PARQUE MBATONHA NÃO TEM NENHUM TIPO DE ESTATUTO DO PONTO DE VISTA AMBIENTAL, diz o ministro do Ambiente

O ministro do Ambiente e das Biodiversidade afirmou, hoje, que o Parque Europa Lagoa de Mbatonha, apesar da sua importância ecológica nacional, não existe nenhum estatuto do ponto de vista ambiental.

“Mbatonha não tem nenhum tipo de estatuto do ponto de vista ambiental e desafio qualquer que seja ambientalistas que está a invocar falsos testemunhos sobre N´batonha, que apresente provas do seu estatuto de ponto de vista ambiental”, desafiou o governante que falava durante uma conferência de imprensa conjunta, em reacção às críticas que têm surgido nos últimos dias à volta da obra em curso no Parque Europa Lagoa de Mbatonha, onde se pretende construir escola, centro de saúde, centro comercial e assim como mesquita.

Viriato Cassamá, assinante de vários acordos internacionais sobre a proteção ambiental, nega que o Parque de Mbatonha faça parte da reserva biosfera.

“Mbatonha, não é um sítio de Ramsar, não é uma reserva biosfera e nem está inscrito como parque urbano no nosso sistema, apesar da importância ecológica nacional que a lagoa tem, não está inscrita no abrigo da lei quadros das áreas protegida e todas as obras da utilidade pública, pode ser desclassificada pelo governo, porque foi ele que criou as áreas protegidas e o que eu posso vos garantir é que todos os aspectos ambientais vão ser cumpridos ao longo das obras”, disse.

Na mesma ocasião, o presidente da Câmara Municipal de Bissau (CMB), Fernando Mendes, assegurou que “o conselho técnico da CMB aprovou o projecto da construção, porque a zona verde vai ocupar mais de 50% da obra em curso na lagoa de Mbatonha”.

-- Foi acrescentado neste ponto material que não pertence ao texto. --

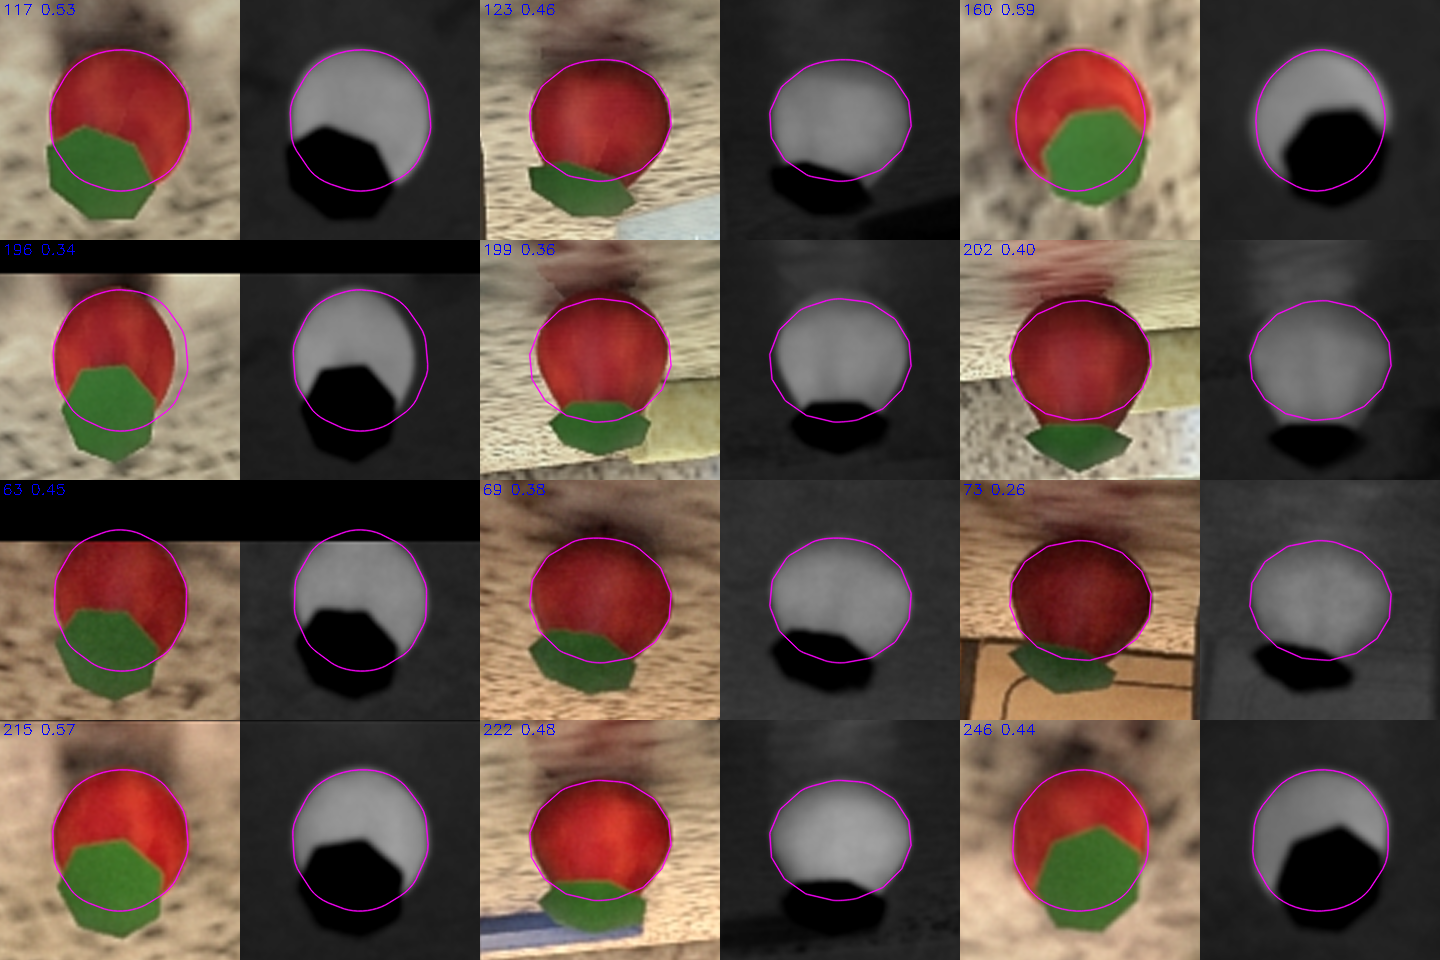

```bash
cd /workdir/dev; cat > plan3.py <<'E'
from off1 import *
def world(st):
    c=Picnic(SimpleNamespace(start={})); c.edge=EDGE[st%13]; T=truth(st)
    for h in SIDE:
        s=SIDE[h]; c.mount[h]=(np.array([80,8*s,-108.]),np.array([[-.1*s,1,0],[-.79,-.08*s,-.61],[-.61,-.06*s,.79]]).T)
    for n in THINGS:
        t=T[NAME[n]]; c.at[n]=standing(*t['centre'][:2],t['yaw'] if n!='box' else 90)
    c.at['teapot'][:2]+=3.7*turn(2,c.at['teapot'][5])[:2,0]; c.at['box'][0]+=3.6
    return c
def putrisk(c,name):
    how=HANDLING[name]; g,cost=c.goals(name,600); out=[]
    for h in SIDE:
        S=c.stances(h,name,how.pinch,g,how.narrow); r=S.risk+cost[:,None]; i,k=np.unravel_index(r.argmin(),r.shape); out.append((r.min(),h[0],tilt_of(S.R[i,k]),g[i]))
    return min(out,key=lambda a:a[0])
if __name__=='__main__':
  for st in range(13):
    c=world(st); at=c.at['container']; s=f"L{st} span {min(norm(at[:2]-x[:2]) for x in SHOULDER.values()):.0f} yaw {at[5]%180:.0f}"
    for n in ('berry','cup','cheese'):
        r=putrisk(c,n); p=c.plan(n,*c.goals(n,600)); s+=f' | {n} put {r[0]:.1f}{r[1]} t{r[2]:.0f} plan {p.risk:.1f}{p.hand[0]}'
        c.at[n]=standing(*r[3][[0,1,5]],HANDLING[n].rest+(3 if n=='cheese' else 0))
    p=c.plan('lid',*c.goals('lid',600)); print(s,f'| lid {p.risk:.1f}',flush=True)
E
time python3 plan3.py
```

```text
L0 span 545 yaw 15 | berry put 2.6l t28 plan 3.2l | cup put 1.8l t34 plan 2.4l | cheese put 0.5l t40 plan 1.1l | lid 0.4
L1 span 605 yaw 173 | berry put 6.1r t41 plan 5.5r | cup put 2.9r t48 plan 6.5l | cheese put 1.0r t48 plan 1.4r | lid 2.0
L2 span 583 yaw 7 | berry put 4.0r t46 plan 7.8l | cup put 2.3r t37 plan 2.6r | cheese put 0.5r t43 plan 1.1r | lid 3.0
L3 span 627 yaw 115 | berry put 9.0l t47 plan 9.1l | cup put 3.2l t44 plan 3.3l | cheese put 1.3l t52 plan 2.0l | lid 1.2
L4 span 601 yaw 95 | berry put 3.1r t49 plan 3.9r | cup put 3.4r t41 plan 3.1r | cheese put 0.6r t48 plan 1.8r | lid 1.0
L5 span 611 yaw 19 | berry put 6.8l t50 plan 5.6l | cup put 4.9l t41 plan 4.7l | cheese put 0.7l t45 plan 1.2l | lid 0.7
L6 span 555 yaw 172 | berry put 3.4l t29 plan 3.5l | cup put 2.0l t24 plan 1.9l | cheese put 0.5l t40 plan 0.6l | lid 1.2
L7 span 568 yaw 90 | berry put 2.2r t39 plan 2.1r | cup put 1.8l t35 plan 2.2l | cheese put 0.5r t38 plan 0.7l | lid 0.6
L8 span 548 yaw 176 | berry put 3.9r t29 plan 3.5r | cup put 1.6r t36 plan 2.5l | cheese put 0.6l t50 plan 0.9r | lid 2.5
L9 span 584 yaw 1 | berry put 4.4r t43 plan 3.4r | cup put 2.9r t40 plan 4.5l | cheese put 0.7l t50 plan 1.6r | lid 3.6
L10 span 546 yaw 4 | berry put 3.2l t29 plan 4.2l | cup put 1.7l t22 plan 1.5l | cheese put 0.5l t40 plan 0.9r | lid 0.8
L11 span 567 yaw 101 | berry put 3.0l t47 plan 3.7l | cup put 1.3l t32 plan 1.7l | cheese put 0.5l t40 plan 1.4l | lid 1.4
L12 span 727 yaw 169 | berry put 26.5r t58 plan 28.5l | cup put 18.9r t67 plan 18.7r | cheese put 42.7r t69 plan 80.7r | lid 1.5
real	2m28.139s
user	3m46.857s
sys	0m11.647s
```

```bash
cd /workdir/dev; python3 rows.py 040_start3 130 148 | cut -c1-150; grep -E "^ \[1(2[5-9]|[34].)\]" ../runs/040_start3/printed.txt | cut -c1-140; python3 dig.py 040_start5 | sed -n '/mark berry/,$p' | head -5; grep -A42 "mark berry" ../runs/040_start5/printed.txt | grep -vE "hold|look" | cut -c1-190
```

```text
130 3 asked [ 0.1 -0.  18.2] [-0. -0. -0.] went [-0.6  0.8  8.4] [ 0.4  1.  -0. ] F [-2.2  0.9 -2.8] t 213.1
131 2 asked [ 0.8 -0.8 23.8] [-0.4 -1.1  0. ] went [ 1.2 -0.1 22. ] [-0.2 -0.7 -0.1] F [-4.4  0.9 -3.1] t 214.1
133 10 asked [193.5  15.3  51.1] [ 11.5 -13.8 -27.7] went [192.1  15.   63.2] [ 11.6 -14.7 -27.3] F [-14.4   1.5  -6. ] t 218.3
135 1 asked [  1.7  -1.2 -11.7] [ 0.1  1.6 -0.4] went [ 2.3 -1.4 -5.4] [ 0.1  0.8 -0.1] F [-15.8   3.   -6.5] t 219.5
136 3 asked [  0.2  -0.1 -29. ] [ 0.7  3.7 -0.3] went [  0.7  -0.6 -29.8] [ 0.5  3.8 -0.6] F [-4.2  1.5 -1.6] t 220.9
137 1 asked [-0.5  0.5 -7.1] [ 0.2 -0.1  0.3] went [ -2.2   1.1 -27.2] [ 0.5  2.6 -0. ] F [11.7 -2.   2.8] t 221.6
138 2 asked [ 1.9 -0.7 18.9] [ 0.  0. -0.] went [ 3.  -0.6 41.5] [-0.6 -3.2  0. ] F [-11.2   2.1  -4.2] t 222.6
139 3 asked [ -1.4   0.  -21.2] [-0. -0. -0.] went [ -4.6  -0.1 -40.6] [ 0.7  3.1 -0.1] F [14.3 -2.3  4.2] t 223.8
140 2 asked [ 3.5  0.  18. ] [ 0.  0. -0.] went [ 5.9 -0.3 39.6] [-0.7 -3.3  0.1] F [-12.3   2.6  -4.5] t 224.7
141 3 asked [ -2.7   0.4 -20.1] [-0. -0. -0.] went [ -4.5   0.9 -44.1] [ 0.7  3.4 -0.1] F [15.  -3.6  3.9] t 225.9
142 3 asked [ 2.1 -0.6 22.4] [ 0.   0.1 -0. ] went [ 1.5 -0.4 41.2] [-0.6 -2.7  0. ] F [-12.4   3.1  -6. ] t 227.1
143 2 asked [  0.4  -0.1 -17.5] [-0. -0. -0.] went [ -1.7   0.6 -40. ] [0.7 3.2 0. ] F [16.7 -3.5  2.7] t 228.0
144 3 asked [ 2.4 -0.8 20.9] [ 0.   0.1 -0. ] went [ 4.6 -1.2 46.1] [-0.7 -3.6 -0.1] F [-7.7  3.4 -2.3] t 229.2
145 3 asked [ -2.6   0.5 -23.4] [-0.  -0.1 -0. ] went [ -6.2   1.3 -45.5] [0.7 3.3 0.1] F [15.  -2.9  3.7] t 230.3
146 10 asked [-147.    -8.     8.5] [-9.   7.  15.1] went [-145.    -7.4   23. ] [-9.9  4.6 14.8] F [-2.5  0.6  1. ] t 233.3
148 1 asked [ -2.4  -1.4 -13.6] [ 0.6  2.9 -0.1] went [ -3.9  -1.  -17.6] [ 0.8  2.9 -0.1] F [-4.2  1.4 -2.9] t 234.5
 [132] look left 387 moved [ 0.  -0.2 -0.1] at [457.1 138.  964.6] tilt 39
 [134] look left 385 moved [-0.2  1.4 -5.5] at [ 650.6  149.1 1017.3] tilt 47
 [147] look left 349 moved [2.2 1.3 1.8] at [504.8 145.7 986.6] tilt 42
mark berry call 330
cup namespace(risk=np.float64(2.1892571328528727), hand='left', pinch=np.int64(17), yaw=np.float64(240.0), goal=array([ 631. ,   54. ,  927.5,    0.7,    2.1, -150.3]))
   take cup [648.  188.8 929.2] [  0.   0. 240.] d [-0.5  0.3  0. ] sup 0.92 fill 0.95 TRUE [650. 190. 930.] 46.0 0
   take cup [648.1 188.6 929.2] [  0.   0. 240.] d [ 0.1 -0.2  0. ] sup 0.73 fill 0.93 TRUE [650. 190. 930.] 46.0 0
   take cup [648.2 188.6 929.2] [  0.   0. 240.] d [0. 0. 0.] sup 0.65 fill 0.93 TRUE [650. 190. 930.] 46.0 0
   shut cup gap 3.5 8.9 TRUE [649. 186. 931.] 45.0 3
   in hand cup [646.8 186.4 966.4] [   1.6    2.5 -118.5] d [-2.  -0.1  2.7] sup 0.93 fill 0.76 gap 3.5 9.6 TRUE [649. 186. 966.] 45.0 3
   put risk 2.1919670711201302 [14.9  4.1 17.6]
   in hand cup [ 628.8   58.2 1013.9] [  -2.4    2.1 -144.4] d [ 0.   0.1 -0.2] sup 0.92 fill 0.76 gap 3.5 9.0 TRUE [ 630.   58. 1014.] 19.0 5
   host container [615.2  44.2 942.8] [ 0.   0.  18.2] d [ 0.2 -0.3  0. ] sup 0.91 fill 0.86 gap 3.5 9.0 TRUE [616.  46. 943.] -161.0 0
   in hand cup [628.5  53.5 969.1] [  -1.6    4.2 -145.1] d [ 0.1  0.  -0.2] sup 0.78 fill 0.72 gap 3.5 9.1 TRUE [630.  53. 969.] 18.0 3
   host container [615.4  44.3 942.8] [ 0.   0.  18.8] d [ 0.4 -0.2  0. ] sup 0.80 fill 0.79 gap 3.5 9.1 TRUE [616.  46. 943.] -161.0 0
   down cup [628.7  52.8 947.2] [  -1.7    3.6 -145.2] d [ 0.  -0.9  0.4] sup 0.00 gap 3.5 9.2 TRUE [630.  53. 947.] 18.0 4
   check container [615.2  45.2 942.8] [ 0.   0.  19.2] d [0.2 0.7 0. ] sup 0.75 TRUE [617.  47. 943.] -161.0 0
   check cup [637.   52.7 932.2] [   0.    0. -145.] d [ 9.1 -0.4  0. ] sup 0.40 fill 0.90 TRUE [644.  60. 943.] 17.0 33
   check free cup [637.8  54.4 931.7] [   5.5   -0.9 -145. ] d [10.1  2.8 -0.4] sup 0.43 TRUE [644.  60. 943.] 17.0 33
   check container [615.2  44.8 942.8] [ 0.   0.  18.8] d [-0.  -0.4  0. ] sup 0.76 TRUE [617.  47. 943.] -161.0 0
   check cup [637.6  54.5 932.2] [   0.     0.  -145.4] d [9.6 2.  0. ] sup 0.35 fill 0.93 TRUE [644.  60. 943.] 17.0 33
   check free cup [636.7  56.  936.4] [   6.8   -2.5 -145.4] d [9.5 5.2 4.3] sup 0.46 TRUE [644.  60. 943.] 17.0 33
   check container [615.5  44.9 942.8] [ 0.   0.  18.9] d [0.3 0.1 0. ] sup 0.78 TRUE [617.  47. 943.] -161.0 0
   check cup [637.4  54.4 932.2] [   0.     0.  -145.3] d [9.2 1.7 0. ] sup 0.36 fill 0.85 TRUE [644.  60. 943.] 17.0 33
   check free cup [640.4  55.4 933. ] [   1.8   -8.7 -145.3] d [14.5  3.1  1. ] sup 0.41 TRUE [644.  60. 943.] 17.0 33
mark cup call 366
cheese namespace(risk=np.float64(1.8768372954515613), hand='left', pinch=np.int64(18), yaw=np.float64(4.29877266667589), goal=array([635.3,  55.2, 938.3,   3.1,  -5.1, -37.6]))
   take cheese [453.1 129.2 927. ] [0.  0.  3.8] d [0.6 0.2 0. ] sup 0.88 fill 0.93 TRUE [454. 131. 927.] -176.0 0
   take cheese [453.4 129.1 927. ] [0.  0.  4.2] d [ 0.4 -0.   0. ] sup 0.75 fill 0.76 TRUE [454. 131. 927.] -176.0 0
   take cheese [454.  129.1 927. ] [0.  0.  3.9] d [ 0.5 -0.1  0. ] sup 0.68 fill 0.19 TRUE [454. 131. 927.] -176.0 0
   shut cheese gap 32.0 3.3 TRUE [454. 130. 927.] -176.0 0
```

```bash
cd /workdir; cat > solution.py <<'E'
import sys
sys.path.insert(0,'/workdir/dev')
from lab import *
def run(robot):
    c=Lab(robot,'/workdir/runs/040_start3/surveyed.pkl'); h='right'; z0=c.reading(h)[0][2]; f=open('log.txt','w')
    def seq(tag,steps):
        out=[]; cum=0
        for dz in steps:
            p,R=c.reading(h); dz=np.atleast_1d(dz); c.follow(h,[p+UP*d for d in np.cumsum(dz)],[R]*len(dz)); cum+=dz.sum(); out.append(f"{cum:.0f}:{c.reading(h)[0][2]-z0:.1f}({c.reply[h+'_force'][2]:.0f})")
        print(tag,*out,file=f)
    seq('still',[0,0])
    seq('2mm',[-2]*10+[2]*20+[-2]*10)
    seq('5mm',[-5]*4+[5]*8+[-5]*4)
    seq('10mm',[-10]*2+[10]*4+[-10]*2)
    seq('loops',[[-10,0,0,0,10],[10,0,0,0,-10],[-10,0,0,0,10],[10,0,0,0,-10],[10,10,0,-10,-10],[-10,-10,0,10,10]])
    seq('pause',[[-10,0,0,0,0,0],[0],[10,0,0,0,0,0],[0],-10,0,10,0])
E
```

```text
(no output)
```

Já o ministro das Obras Públicas, Habitação e Urbanismo, Fidélis Forbs, convida os descontentes da obra a avançarem com uma providência cautelar no tribunal em vez de continuarem com o que considera de instrumentalização política, porque a obra vai avançar.

“Dissemos que estamos num Estado do Direito Democrático, se isso é verdade significa que no Estado do Direito Democrático, o único e exclusivo que impera, é a lei, não é a pessoa e nem instituição, significa que temos que aceitar que a lei prevaleceu desta vez, e aquela área de ponto de vista do nosso pelouro, vai ser construída. Existem instituições, tribunais onde podem emitir previdência cautelar ao invés de estar a andar outros caminhos da instrumentalização política”,desafiou Fobs.  

Refira-se que várias vozes contrárias têm surgido nos últimos dias, opondo-se ao arranque das obras no parque Europa Lagoa de N´batonha, que segundo dados do Instituto da Biodiversidade e das Áreas Protegidas da Guiné-Bissau, apontam para mais de 125 espécies de aves que utilizam a lagoa durante todo o ano.